And how to we reflect on our values? It’s super simple. We look at our choices. We look at what we do with our time. We look at our habits.

Our choices make us. We are where we are because of our choices. Nothing more, nothing less.

My “falling apart” happened four years ago. I touched bottom three years ago. Things have improved tremendously since. Since then, more and more of my choices are leading me to greater and greater states of wealth and security, which had previously been unknown to me. It has all been thanks to self-reflection. Rigorous analysis of values, choices and habits is what allows us to improve upon ourselves. It’s not about the mistakes we make, it’s about what we learn from each mistake. When we learn from a mistake it turns into a lesson.

And lessons are priceless. Life is the greatest teacher. Not school, not university, not work, it’s life. That’s great, because life is always happening, which means we can always learn from it.

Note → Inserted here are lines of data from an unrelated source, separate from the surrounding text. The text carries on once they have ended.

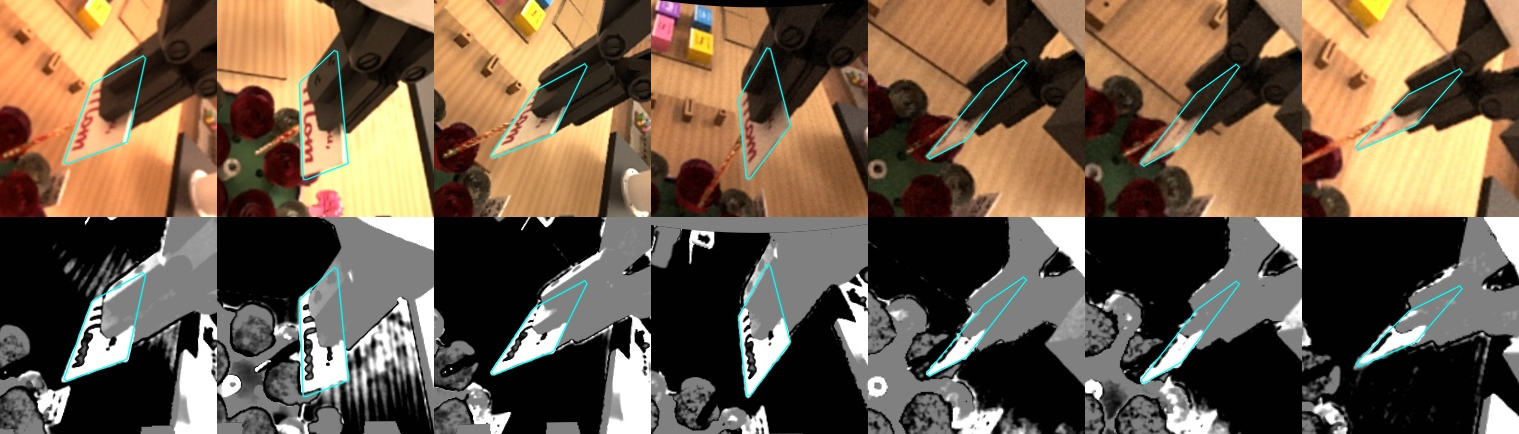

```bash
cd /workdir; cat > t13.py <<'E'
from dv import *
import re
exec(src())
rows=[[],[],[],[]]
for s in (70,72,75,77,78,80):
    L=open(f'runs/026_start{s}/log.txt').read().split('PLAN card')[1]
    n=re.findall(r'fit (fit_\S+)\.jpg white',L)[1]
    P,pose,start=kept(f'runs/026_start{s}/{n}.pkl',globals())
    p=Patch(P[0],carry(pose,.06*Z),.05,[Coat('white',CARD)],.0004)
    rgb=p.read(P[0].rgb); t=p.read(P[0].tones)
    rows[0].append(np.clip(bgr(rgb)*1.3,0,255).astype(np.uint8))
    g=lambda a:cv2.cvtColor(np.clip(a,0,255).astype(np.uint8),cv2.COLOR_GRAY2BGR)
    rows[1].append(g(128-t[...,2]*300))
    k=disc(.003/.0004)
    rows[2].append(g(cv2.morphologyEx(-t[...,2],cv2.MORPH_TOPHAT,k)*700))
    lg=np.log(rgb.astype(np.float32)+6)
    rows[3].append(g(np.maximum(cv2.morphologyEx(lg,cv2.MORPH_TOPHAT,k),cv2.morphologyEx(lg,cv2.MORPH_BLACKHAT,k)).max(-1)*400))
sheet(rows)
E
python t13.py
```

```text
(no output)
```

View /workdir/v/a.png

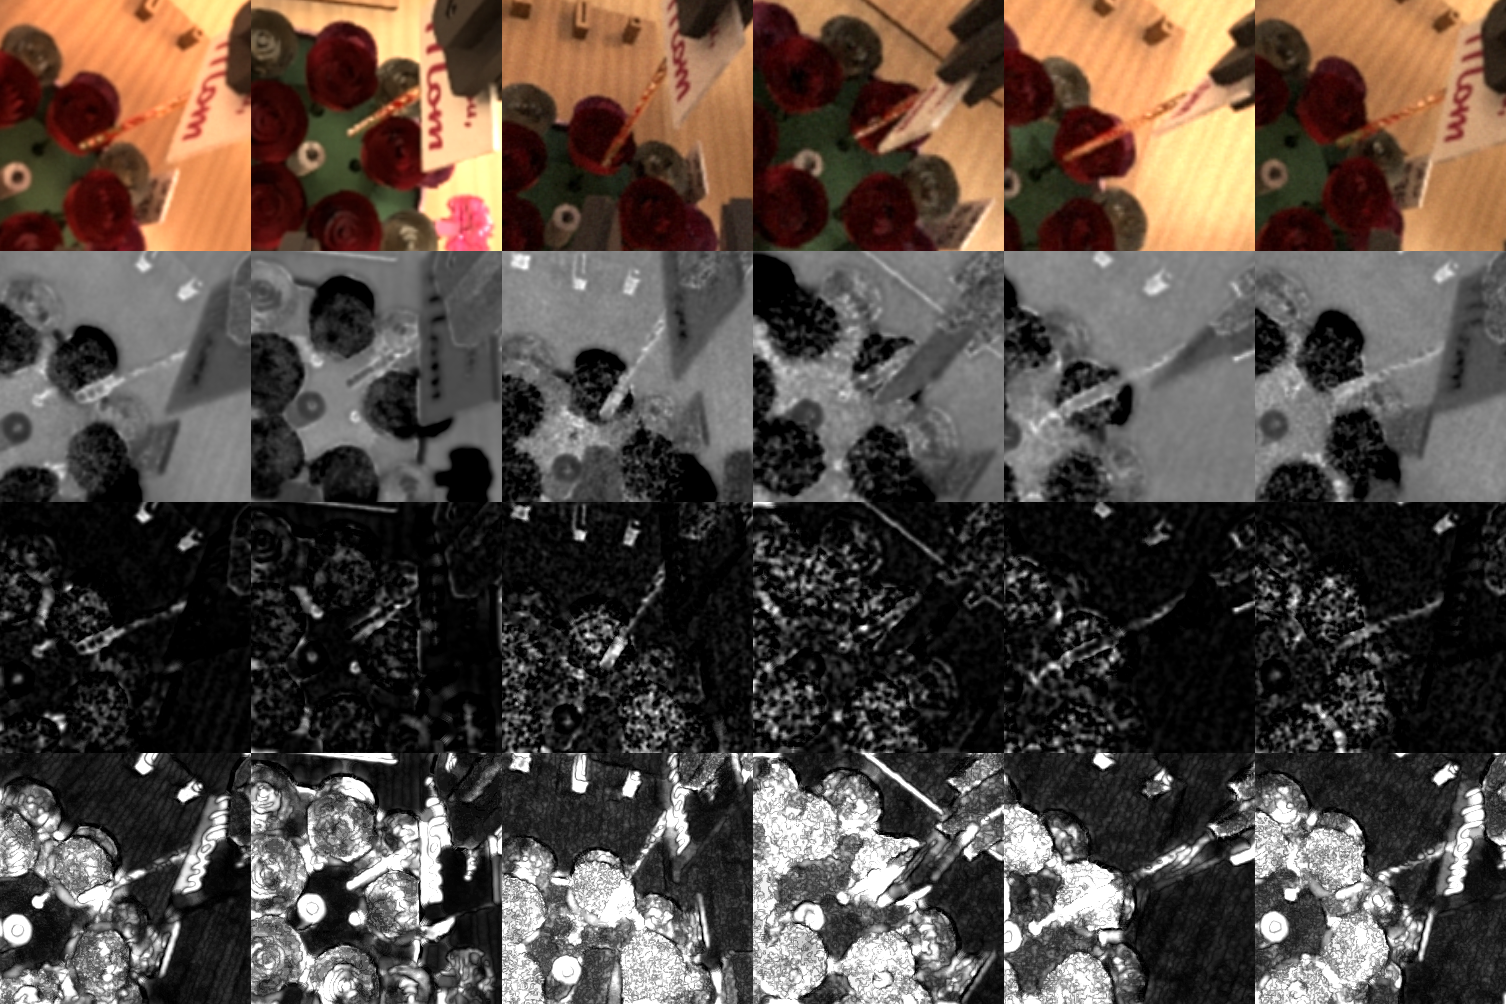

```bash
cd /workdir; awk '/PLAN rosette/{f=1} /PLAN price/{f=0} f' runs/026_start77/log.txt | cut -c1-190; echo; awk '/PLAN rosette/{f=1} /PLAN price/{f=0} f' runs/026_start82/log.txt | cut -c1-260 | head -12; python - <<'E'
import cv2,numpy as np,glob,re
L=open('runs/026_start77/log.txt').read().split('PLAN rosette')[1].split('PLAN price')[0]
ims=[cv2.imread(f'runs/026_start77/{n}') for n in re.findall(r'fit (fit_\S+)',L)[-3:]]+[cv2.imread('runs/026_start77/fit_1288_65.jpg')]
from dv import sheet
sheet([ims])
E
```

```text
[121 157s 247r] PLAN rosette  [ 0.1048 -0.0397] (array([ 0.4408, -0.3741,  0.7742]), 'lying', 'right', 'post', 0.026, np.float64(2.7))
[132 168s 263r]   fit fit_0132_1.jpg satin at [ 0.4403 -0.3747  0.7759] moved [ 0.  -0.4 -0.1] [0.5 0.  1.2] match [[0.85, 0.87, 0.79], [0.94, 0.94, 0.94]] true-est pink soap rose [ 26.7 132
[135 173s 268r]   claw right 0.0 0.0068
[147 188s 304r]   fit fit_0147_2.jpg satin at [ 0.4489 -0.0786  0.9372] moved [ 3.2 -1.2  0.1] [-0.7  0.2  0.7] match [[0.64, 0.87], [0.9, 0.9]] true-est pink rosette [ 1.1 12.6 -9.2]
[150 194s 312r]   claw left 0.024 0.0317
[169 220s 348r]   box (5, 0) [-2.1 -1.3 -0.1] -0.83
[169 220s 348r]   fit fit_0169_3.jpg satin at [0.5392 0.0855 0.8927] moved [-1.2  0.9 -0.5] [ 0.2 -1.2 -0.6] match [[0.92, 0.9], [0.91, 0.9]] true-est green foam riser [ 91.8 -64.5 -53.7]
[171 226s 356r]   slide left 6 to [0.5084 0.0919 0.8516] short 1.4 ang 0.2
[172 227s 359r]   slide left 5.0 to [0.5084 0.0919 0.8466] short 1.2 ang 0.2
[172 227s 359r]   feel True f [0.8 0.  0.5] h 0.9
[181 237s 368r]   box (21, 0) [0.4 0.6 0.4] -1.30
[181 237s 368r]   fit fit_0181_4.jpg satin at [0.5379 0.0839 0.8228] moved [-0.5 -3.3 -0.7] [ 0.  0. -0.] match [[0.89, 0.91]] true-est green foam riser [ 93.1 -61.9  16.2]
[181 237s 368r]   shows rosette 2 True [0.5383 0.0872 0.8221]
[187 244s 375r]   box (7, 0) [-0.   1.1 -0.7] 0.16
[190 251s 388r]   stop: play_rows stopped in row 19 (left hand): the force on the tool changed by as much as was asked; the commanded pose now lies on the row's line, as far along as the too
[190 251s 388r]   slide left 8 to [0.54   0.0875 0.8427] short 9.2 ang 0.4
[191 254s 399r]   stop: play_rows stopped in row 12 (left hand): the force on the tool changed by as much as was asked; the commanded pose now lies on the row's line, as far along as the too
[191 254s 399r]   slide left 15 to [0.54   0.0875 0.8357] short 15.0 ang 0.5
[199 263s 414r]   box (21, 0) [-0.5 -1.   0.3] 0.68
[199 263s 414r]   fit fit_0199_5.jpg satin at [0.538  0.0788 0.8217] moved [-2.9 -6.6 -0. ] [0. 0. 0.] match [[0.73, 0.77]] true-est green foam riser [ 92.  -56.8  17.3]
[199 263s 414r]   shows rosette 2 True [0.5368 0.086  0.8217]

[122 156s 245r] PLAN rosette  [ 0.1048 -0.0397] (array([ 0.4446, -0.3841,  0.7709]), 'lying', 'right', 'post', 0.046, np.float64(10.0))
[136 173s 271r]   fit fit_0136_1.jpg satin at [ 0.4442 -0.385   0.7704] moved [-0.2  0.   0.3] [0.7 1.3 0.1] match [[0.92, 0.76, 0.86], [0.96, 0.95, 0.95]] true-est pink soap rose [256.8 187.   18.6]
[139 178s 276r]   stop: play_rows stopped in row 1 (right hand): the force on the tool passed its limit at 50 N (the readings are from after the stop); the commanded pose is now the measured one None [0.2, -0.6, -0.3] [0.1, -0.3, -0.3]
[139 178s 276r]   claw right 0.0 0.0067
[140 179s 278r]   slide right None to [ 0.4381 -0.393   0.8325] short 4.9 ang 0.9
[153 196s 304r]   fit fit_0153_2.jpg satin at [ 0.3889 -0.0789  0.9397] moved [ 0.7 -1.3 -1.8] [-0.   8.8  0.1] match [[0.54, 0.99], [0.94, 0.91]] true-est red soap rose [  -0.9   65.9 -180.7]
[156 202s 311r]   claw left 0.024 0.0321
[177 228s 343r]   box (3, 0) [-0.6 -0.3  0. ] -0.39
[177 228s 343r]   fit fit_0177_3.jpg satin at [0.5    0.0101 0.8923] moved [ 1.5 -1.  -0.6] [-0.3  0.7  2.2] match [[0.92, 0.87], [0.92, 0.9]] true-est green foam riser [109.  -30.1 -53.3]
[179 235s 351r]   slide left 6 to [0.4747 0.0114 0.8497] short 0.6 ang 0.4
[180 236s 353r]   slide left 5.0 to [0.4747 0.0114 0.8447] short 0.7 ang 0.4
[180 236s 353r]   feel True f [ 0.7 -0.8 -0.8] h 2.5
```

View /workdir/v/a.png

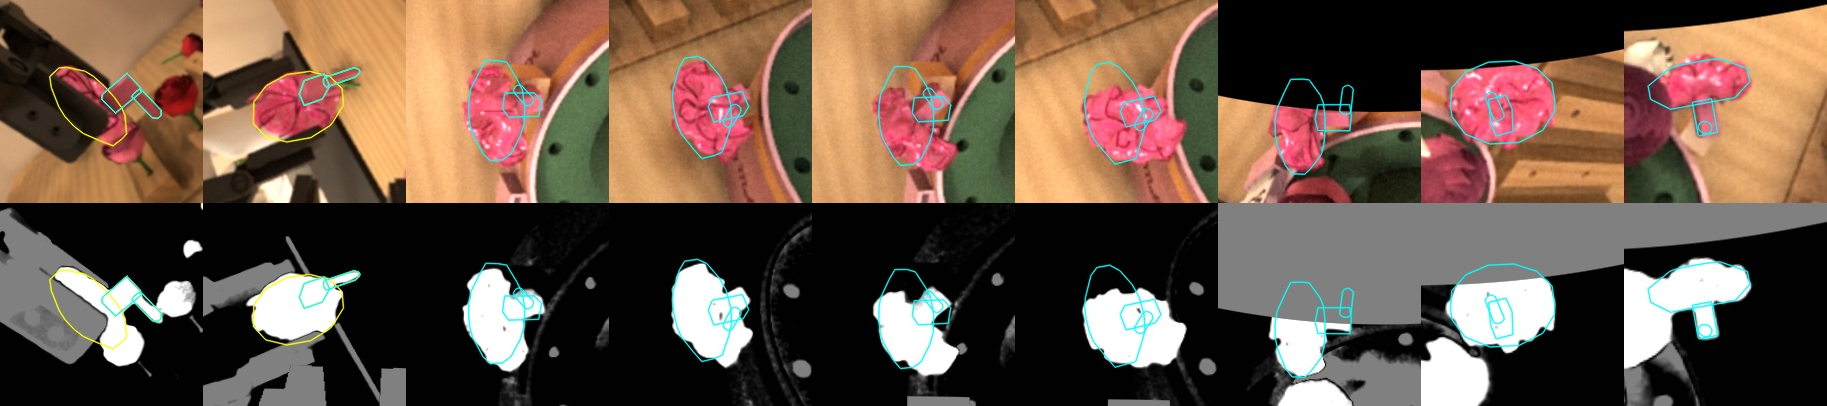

What Life Taught Me About Health

Shortly after I started reflecting on my choices I began reducing the amount of alcohol I consumed. I didn’t cut it out of my life entirely. Alcohol is poison, and a deep part of me knew that the less I drank the healthier I was, and the more I self-reflected, the more I listened to that part of myself. Over the course of a few years I went from being a heavy weekend drinker, to being an occasional heavy weekend drinker, to being a relaxed weekend drinker, to not drinking.

I finally stopped drinking because, one day, I watched a video of Brian Rose on YouTube in which he talked about not drinking any more and loving it. I decided to give it a shot. I was drinking little at that point, so it was a small step for me to take.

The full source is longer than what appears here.